Estamos enviando los primeros lotes de nuestros robots UVD este mes.

Nuestro robot utiliza algoritmos avanzados y sensores especiales para cubrir todas las superficies con la cantidad correcta de luz. Con nuestros datos, los usuarios pueden ver exactamente qué habitaciones se han limpiado para qué bacterias y virus. Son las características colaborativas del “cobot” para el personal las que son realmente importantes.

¿Cuánto cuestan estos?

Nuestro precio de lista típico es de € 60,000, lo que suena caro, pero por cada persona que adquiere una infección en el hospital, generalmente cuesta alrededor de € 3,000. Con nosotros, hay un retorno de la inversión en cuatro meses y medio.

¿Ha sido difícil vender en China?

Normalmente, enviamos a nuestra propia gente para ayudar con la instalación. Pero en este momento si vuela a Shanghai, debe permanecer allí durante dos semanas en cuarentena. Luego continúas una y otra vez y te quedas en cuarentena durante dos semanas.

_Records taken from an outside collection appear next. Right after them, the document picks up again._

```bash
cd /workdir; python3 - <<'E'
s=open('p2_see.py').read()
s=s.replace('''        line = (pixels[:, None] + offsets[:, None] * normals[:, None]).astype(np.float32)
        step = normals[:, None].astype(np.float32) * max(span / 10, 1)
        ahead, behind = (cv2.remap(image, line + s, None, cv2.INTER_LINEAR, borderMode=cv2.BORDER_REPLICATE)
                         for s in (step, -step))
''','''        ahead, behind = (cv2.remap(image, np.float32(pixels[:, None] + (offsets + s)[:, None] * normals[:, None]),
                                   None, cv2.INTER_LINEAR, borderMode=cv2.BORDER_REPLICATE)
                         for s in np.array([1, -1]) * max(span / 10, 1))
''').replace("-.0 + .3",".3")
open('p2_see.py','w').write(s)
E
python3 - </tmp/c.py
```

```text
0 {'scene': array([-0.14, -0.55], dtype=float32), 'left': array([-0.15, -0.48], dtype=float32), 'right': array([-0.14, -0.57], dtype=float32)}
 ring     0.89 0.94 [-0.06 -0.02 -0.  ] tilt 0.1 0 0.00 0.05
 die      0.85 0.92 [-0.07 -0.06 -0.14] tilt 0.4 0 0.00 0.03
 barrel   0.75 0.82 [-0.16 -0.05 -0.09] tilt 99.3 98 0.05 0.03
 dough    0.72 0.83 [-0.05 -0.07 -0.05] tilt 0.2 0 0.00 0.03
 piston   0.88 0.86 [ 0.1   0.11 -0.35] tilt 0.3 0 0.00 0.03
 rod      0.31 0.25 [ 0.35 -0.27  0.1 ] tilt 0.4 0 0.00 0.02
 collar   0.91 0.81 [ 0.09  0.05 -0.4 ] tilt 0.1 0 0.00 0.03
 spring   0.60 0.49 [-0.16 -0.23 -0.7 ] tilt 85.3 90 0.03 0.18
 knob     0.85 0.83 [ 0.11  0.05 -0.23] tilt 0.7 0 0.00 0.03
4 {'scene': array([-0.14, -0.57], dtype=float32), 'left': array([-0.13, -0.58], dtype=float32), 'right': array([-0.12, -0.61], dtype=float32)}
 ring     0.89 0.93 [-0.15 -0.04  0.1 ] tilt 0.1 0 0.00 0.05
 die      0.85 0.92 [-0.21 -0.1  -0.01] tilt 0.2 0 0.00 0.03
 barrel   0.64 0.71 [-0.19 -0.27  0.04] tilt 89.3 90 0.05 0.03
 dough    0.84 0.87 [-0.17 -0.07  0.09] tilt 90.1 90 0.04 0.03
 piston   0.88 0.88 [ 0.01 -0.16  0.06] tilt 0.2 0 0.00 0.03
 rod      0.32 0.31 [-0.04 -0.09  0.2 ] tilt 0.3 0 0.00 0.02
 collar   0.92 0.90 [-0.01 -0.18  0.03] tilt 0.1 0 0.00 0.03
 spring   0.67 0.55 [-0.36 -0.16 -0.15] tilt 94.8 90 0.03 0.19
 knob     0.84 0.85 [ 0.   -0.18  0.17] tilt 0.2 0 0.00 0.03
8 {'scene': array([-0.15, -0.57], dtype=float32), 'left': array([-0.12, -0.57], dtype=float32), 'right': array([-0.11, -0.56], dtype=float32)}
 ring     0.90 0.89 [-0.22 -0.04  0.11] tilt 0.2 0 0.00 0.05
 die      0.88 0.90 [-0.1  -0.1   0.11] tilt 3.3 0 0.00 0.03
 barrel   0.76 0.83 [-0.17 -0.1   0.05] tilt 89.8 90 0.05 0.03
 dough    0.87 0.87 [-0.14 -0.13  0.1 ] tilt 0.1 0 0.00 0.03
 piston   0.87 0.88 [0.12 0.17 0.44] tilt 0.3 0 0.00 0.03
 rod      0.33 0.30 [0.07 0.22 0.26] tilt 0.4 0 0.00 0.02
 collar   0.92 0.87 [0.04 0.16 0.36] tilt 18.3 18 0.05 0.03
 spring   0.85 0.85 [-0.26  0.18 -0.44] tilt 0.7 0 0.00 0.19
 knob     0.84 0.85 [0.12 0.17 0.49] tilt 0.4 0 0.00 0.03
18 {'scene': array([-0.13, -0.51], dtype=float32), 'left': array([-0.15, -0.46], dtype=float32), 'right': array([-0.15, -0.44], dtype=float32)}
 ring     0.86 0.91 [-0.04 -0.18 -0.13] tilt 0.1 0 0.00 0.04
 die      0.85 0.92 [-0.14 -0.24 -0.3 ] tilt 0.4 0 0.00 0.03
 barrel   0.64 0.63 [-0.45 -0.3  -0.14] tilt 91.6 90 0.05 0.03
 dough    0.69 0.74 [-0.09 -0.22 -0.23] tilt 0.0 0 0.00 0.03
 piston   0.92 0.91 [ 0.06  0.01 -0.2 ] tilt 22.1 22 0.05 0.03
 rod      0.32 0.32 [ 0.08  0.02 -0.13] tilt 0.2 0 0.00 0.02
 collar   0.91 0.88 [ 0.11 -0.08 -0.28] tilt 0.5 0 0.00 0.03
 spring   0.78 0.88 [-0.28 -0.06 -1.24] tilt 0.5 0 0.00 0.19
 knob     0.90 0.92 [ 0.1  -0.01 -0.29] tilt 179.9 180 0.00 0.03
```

En respuesta, nos vimos obligados a enviar los robots, pero entrenamos a la gente local sobre cómo usar el robot para la transmisión de video. ¡Eso definitivamente ha sido algo nuevo para nosotros!

¿Cuáles son tus mejores consejos para las startups que venden en diferentes países?

Consigue ayuda. Nuestra estrategia es tener proveedores de soluciones en diferentes países: proporcionamos nuestro robot, van al hospital local y trabajamos con ellos para instalarlo. También nos ayudan con todo el lenguaje y la regulación local.

Toman una reducción del 25-35%, pero nos ayudan enormemente.

¿Cómo serán los próximos cinco años para Blue Ocean Robotics?

El año que viene, el objetivo es realmente obtener más y más robots por ahí.

A largo plazo, sabemos que vamos a vender toda la subsidiaria a un gran actor global. Podrían aumentar la cantidad de robots desplegados cientos de veces rápidamente: un jugador grande podría inducir a 5.000 vendedores y estarían allí al día siguiente.

También tenemos una buena cartera de robots bajo el radar. Entonces, cuando vendemos una subsidiaria, podemos iniciar otra.